Sächsische Zeitung, Seite 3, 20.07.2020
Tatort Kühllaster
Auf Melonenkisten lagen in dem Lkw 31 Menschen. Die Bundespolizei ermittelt. Fälle wie dieser sind wieder öfter ein Thema. Das hat auch mit Corona zu tun.
Von Tobias Wolf
Behutsam zieht der Gabelstapler die Palette mit den Melonenkisten aus dem Laderaum des Kühl-Lkws und setzt sie vor der Werkstatt-Halle auf dem Polizeigelände im Dresdner Norden ab. Roland Schmidt* und Sascha Wiemer* haben weiße Anzüge und blaue Handschuhe angezogen. Sie rücken den Mundschutz zurecht. Im strömenden Regen gucken sie zu, wie der Staplerfahrer Palette Nummer zwei abstellt.
Schmidt und Wiemer sind Kriminaltechniker der Bundespolizei, spezialisiert auf die Spurensuche, auch das, was man nicht mit bloßem Auge sieht. Über Stunden werden sie bis zum Abend Innenraum und Ladung des türkischen Lkws absuchen, der der Polizei am vergangenen Dienstag ins Netz ging. 29 Paletten mit über 12.000 kernarmen Mini-Wassermelonen, 23 Tonnen schwer. Vergangene Woche waren solche Melonen bei Kaufland in Dresden für 1,95 Euro das Stück im Angebot.
Die Melonen interessieren die Kriminalisten, weil auf ihnen Menschen lagen. 31 Männer im Alter von 18 bis 47 Jahren, die meisten türkische Kurden, drei Syrer, drei Iraner und ein Iraker.

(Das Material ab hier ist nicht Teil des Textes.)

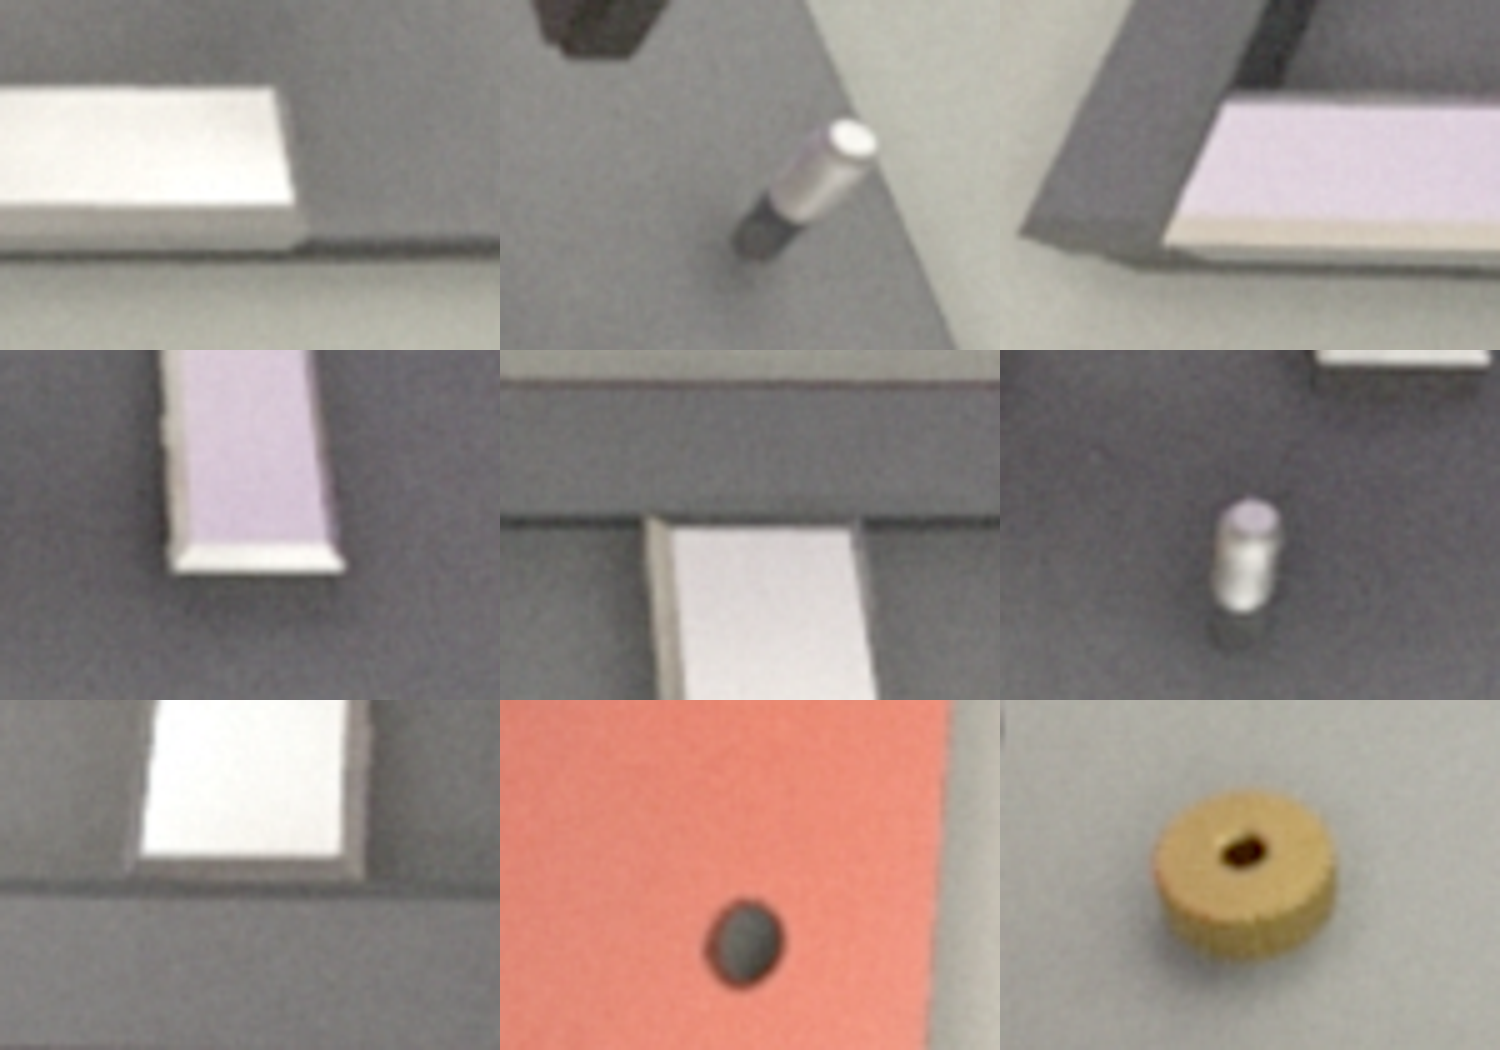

Auf den Obstkisten liegen noch Gepäckstücke der Flüchtlinge, ein paar Decken und Handtücher, mit denen sie sich vor der Kälte schützten. Eine genaue Untersuchung findet in der Bundespolizei-Inspektion in Berggießhübel in der Sächsischen Schweiz statt.
„Die Spurensuche und Auswertung ist langwierig“, sagt Sascha Wiemer. „Im Fernsehen sieht das immer aus, als könnte man in kurzer Zeit noch am Tatort Fingerabdrücke und DNA-Spuren auswerten.“ Allein die Vervielfältigung und Verstärkung der Proben im Labor dauere eine gewisse Zeit.
Fälle wie den des Melonenlasters gibt es im Ermittlerleben nicht allzu viele. Wiemers letzte Spurensuche dieser Art war ein griechischer Schleuserbus, den Bundespolizisten Weihnachten 2011 hollywoodmäßig vor dem Dresdner Hauptbahnhof stoppten.
Die meisten Polizisten an der Grenze haben alle noch die Bilder von August 2015 im Kopf, als ein ungarischer Kühltransporter mit 71 toten Flüchtlingen im Laderaum auf dem Seitenstreifen einer österreichischen Autobahn entdeckt wurde. Hauptkommissar Sven Löschner aus Breitenau leitet die aktuellen Ermittlungen gegen den türkischen Lkw-Fahrer. „Seit August 2015 kann keiner mehr sagen, er weiß nicht, was es heißt, Menschen in einem Kühllaster zu transportieren.“
In Sachsen hatte es kurz vor dem Fall in Österreich etwas Ähnliches gegeben. Nach Anwohnerhinweisen waren in der Nähe von Lauenstein 81 Männer, Frauen, Kinder und Säuglinge entdeckt worden, die mehr als einen Tag auf der schlecht belüfteten Ladefläche eines Lastwagens unter menschenunwürdigen Zuständen zusammengepfercht waren. Den Fahrer stellten Beamte damals noch in der Umgebung. Kriminaltechniker Schmidt hat den Lauensteiner Laster damals untersucht. Nun also wieder solch ein Transporter. Der 50-Jährige beginnt mit einer hellen LED-Lampe die Obstkisten auszuleuchten, Stück für Stück. Wiemer fotografiert.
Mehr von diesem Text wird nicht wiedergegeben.